Pilgrimage by Lynne Austin
When it showed up in the list of books available for review, I jumped on it. A nonfiction book by one of my favorite authors? I couldn’t wait to start reading it.
Pilgrimage is subtitled: My Journey to a Deeper Faith in the Land Where Jesus Walked. I was excited to see what Ms. Austin learned while spending time in the same places Jesus lived.
The book started off a bit slow but quickly became more interesting. Austin shares a very personal experience of how God spoke to her through her Bible reading, providing her with a text that was so applicable to her current situation that it seemed as if God Himself had written it in a letter addressed to her. When trying to determine if a trip to Israel was within God’s will for her life, she read the following text. “Walk about Zion, go around her, count her towers, consider well her ramparts, view her citadels, that you may tell of them to the next generation. For this God is our God for ever and ever; he will be our guide even to the end” (Psalm 48, quoted on page 80).
When I read of this life experience, I felt reassured by God. When we were trying to determine if adoption is God’s plan for us, God placed a text in front of me that spoke just as clearly as in Austin’s prayer for direction. It was awe-inspiring to watch God work.
The book taught me a few facts that I did not know. For instance, in the chapter titled Holy Week, Austin talks about the different feasts and celebrations. She writes, “the Feast of Firstfruits is always celebrated on a Sunday, regardless of which day Passover and Unleavened Bread happen to fall. Since Passover is decided by the phases of the moon, the three feasts rarely occur on three consecutive days. But in God’s perfect timing, in the year that Christ was crucified, they did. Such precision helps me trust His timing in my own life” (page 150). God’s timing is always amazing!

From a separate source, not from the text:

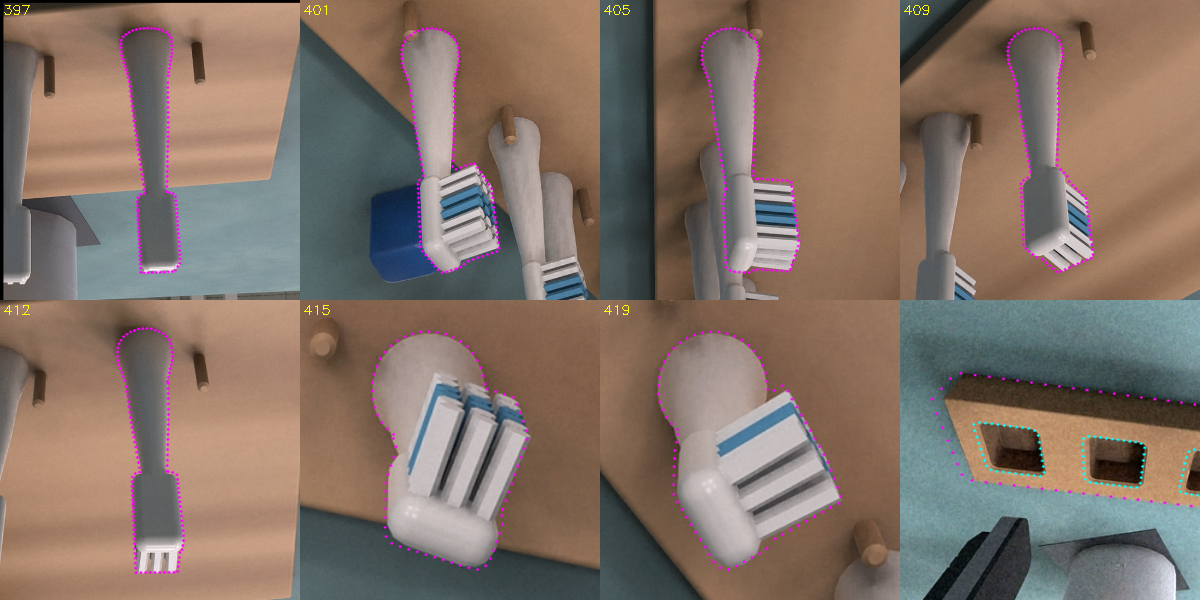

In the chapter titled Galilee, Austin writes about the Great Commission. She writes, “we are supposed to go out into the world, not wait for the world to come to us, even if God has to turn our comfortable lives upside down to get us to do it. I’m told that in the original Greek language, the wording of Jesus’ Great Commission reads: “As you are going into the world… make disciples.” Jesus assumes that we will be going; His orders are to make disciples along the way” (pages 183-184). I don’t know Greek, so I cannot verify her interpretation, but it’s an interesting thought and one that I am still pondering.
There was one more section that really resonated with me, the chapter called Sabbath Rest. I am very honest about the fact that I am a Sabbath keeper. It’s a big part of my religious beliefs and I find the Sabbath incredibly important. While in Israel, Austin also had a realization of the importance of the Sabbath. She writes:
On the Sabbath we remember to rest on God, trusting Him for all of our practical needs such as our daily bread and for strength in our trials. The Sabbath helps us to remember to trust in God, trusting Him for our salvation, knowing that none of the work we do will ever gain us entrance into heaven. And it helps us to remember to rest for God, because when we organize our lives and our work around a special day to honor Him, He is glorified. Can you imagine what a witness we would be to a restless, exhausted world if Christians set apart the Sabbath as holy, making it different from our ordinary days?
I’m so glad that I had the opportunity to read and review this book. Many thanks to Bethany House for a free copy of this book in exchange for an honest opinion. All thoughts are my own.